Хотя Винченцио не мог не предвидеть возражений со стороны отца против своего предполагаемого брака с Элленой, гнев маркиза оказался для него более тяжким испытанием, нежели он предполагал; унижение Эллены, напротив, было столь же нестерпимым, сколь неожиданным. Но данное обстоятельство служило лишь дополнительным поводом для обращения к Эллене; ибо если любовь его могла медлить, то честь побуждала к немедленному действию; поскольку Винченцио стал причиной очернения ее репутации, он полагал теперь своим долгом восстановить доброе имя девушки. Охотно прислушиваясь к велениям долга, представлявшегося ему очевидным, он решил ни на йоту не уклоняться от своего первоначального замысла. Прежде всего юноша почел необходимым установить личность обидчика; не без удивления припомнил он слова маркиза, свидетельствовавшие о его осведомленности относительно ночных визитов на виллу Альтьери, и, как ему казалось, нашел в них объяснение двусмысленных предостережений монаха. Винченцио предположил было, что он и шпион и клеветник в одном лице, однако несовместимость подобного поведения с попыткой предостеречь юношу от бед, свидетельствовавшей, по-видимому, о дружественности намерений, вынудила Вивальди отринуть это предположение.
Между тем в сердце Эллены было не больше покоя, чем в его сердце. Попеременно брали в нем верх то любовь, то гордость; стань ей известно содержание недавнего разговора Винченцио с отцом — всем ее колебаниям тотчас же был бы положен конец; чувство собственного достоинства побудило бы ее немедля и без особого труда искоренить едва зародившуюся привязанность.
Синьора Бьянки уведомила племянницу о причинах визита Вивальди, смягчив, однако, некоторые неблагоприятные для его предложения обстоятельства; поначалу она только намекнула на возможное неодобрение знатным семейством союза, до такой степени неравного. Встревоженная этим предположением, Эллена всецело одобрила решение тетушки ответить юноше, в силу указанного препятствия, отказом; однако от чуткого слуха почтенной синьоры не укрылся вздох, которым Эллена сопроводила свои слова, и тогда синьора Бьянки рискнула добавить, что хотя она и отвергла притязания юноши, но отнюдь не бесповоротно.

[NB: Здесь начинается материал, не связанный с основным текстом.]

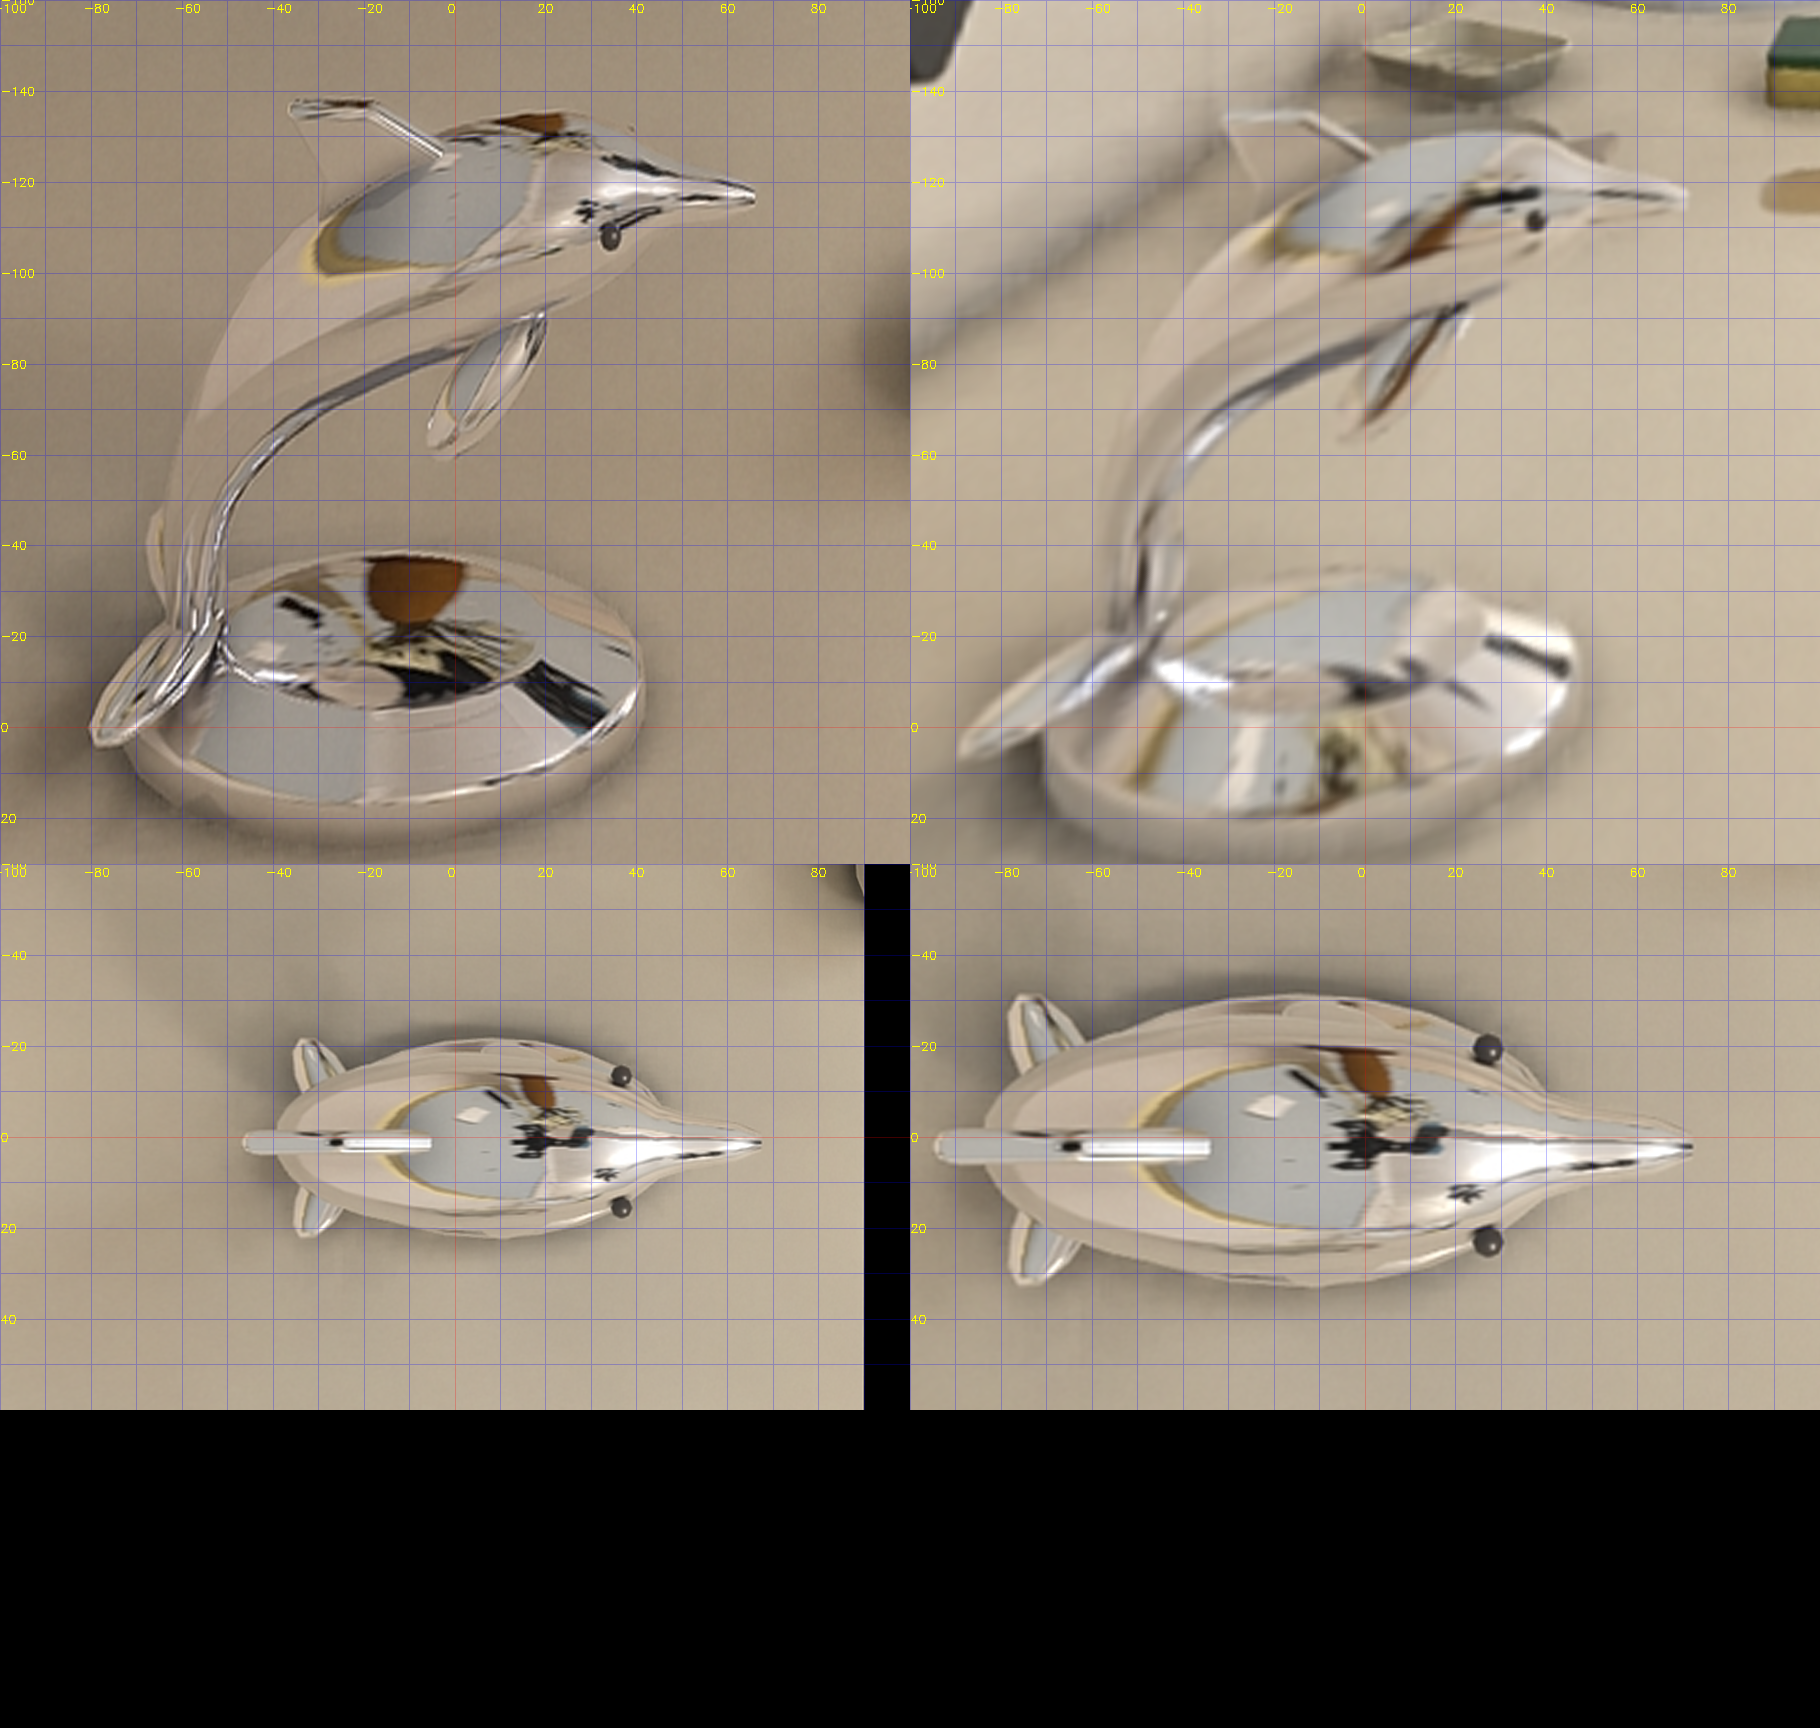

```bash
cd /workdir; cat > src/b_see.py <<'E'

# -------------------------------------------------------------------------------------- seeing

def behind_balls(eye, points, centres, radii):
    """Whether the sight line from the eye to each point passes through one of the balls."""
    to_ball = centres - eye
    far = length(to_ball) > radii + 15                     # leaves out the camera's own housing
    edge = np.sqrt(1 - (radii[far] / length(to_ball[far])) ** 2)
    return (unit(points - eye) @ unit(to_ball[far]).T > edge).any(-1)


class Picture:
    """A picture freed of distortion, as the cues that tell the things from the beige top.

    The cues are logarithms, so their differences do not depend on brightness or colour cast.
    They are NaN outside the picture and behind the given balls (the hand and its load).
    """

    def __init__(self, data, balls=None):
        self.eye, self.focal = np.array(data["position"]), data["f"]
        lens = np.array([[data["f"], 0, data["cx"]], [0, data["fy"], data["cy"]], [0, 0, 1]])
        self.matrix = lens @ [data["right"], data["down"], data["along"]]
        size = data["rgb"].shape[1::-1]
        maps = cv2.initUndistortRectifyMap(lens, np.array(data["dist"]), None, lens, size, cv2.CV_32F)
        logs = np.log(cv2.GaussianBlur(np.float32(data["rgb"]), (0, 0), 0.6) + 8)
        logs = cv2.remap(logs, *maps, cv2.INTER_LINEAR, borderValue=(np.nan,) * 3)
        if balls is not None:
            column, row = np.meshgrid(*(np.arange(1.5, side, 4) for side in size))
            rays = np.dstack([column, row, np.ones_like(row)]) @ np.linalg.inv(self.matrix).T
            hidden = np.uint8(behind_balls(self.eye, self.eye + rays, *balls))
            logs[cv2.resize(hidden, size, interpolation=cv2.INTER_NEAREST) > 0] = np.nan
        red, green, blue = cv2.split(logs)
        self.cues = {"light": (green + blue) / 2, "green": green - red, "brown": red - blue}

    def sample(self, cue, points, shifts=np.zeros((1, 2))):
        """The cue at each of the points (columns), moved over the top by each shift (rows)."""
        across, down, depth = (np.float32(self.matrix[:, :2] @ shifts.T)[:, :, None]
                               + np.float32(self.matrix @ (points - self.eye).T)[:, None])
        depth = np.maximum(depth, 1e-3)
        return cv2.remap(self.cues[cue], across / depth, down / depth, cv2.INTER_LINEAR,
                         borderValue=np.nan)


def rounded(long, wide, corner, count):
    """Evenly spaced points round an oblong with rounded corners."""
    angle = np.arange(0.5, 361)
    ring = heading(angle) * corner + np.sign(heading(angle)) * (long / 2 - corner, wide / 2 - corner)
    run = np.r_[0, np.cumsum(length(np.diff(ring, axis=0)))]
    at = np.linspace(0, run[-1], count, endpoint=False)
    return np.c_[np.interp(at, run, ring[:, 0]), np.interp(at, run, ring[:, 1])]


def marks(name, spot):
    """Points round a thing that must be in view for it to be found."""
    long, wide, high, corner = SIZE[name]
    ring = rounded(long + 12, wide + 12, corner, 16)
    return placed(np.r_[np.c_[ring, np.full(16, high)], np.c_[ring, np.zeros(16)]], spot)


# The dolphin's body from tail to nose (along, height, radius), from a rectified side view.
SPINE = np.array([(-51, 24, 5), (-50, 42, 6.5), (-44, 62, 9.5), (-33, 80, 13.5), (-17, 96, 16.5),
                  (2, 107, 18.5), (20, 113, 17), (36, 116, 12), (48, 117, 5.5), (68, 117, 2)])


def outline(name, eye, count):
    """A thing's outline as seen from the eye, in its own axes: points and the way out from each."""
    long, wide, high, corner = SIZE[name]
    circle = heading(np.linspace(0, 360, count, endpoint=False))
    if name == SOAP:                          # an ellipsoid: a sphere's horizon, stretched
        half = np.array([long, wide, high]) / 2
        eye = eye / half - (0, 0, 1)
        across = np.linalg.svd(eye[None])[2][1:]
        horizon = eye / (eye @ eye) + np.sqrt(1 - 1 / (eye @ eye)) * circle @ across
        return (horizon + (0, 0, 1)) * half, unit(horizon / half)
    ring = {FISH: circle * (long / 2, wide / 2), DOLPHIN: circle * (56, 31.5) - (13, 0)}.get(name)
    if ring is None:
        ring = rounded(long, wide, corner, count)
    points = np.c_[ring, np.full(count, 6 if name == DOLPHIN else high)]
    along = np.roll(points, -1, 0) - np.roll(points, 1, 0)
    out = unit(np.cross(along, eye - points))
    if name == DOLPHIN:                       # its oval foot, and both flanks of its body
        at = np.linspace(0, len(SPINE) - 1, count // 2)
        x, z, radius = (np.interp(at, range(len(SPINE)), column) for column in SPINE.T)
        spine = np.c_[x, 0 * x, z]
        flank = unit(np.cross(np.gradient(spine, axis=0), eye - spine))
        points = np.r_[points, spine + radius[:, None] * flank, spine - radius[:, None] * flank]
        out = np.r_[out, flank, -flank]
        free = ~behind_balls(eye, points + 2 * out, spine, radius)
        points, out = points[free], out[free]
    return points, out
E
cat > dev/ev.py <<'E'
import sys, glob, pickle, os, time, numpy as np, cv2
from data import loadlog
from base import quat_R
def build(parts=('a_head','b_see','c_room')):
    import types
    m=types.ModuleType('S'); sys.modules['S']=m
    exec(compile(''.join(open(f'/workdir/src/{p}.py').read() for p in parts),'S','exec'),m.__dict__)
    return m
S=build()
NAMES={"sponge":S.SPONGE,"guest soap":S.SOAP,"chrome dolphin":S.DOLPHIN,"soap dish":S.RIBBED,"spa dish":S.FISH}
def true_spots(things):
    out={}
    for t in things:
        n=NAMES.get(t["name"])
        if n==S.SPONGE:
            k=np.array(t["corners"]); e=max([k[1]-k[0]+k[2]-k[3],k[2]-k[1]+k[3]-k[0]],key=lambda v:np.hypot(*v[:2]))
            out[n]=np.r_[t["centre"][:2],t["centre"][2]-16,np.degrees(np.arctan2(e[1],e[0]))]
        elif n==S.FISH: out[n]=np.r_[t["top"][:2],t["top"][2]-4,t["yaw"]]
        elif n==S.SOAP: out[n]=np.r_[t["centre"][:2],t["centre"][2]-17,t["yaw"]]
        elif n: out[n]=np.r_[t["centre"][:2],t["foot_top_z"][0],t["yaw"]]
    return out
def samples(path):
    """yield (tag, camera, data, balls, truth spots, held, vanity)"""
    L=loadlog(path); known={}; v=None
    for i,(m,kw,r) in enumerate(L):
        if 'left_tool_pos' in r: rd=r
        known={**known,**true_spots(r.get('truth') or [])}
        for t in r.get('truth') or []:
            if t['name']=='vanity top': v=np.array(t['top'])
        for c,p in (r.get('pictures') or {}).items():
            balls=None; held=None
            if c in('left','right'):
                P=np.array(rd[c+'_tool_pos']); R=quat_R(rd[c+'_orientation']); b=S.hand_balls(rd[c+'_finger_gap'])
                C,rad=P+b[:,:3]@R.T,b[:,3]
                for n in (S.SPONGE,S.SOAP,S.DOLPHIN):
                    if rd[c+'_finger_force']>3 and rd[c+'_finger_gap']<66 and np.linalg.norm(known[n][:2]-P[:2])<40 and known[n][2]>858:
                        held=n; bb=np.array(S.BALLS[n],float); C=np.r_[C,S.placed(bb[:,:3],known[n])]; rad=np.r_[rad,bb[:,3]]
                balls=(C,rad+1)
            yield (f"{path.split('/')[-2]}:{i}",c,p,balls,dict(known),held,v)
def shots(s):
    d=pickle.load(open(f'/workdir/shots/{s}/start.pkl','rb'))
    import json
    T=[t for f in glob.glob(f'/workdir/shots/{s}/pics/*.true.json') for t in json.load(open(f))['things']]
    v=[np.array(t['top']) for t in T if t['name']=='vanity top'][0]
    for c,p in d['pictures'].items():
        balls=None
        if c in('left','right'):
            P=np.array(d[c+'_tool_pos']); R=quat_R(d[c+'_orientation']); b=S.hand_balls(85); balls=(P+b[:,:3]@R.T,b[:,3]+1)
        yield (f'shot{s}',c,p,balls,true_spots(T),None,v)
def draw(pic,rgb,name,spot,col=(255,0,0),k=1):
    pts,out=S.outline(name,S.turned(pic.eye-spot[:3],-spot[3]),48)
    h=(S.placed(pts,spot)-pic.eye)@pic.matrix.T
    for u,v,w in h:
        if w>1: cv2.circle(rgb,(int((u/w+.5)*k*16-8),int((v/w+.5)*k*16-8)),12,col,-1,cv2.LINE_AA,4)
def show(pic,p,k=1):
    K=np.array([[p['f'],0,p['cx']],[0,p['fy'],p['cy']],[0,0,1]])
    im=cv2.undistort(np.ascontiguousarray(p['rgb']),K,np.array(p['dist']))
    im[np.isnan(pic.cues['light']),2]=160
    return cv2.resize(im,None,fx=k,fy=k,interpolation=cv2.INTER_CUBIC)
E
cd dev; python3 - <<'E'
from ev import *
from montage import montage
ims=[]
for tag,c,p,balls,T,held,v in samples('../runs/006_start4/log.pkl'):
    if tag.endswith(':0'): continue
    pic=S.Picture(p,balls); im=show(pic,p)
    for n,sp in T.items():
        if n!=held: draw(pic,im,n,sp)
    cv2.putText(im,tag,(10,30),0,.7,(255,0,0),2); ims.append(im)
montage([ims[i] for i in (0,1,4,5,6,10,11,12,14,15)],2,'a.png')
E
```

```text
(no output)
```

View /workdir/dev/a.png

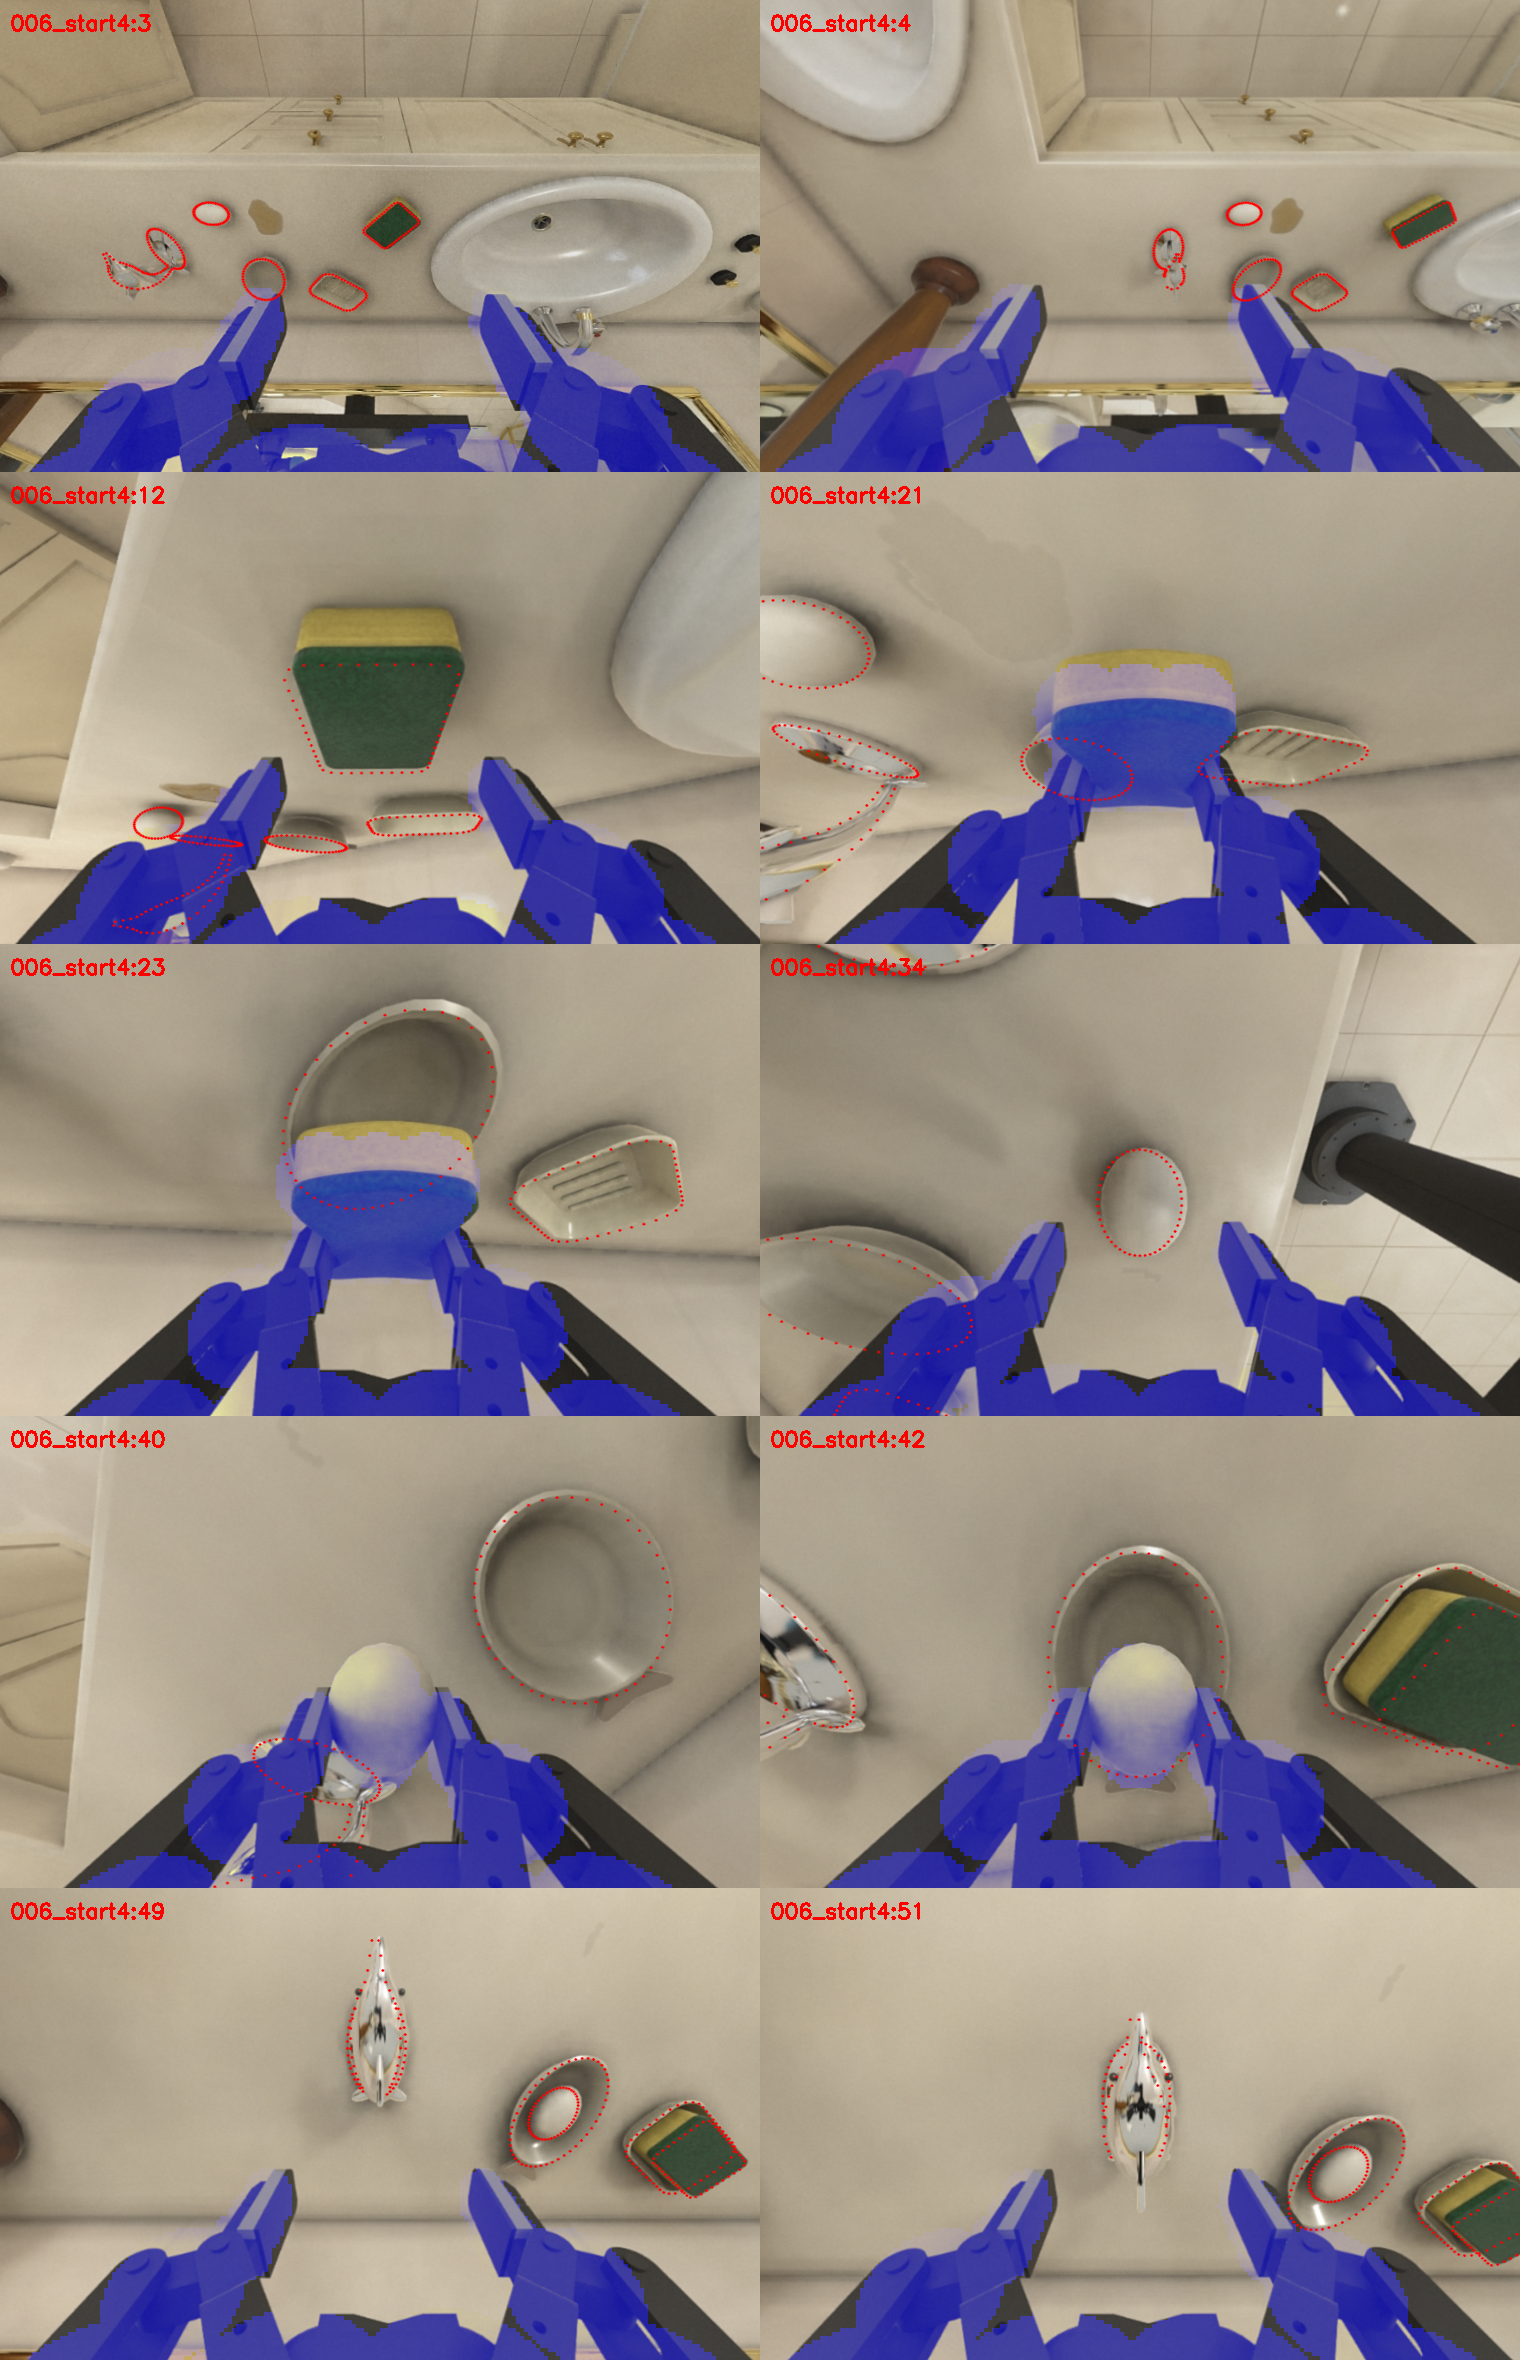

В беседах с тетушкой Эллена с радостью убеждалась в том, что та недвусмысленно одобряет ее тайное увлечение: ей хотелось верить, что задевавшее ее гордость неравенство семей в действительности не столь унизительно, как поначалу ей представилось. Синьора Бьянки, со своей стороны, старалась скрыть от племянницы истинные побуждения, склонявшие ее благоволить Вивальди; она ничуть не сомневалась, что таковые не могут иметь ни малейшего значения для Эллены, ибо ее чистая, возвышенная душа восстала бы против вторжения любых меркантильных расчетов в священную область супружества. Поразмыслив основательнее над теми преимуществами, какие сулил племяннице предполагаемый союз, синьора Бьянки склонилась к намерению поощрить действия юноши и соответственно настроить Эл-лену; однако она нашла племянницу менее податливой, чем ожидала. Эллену ужаснуло само предположение о том, что она способна тайно вступить в семейство Вивальди. Тем не менее синьора Бьянки, побуждаемая возраставшей телесной немощью, твердо уверилась в благоразумности своего плана — добиться обручения влюбленных — и вознамерилась преодолеть нерешительность Эллены, но действовать при этом с большой осторожностью и осмотрительностью. В тот вечер, когда Вивальди нечаянно подслушал сорвавшееся с уст девушки признание, смятение и досада Эллены, ее взволнованный рассказ о случившемся достаточно ясно показали синьоре Бьянки истинное состояние ее сердца. А когда на следующее утро им было доставлено письмо Винченцио, каждое слово которого дышало безыскусной искренностью и силой чувства, тетушка, со свойственной ей ловкостью, не преминула сообразовать свои замечания по этому поводу с характером и склонностями Эллены.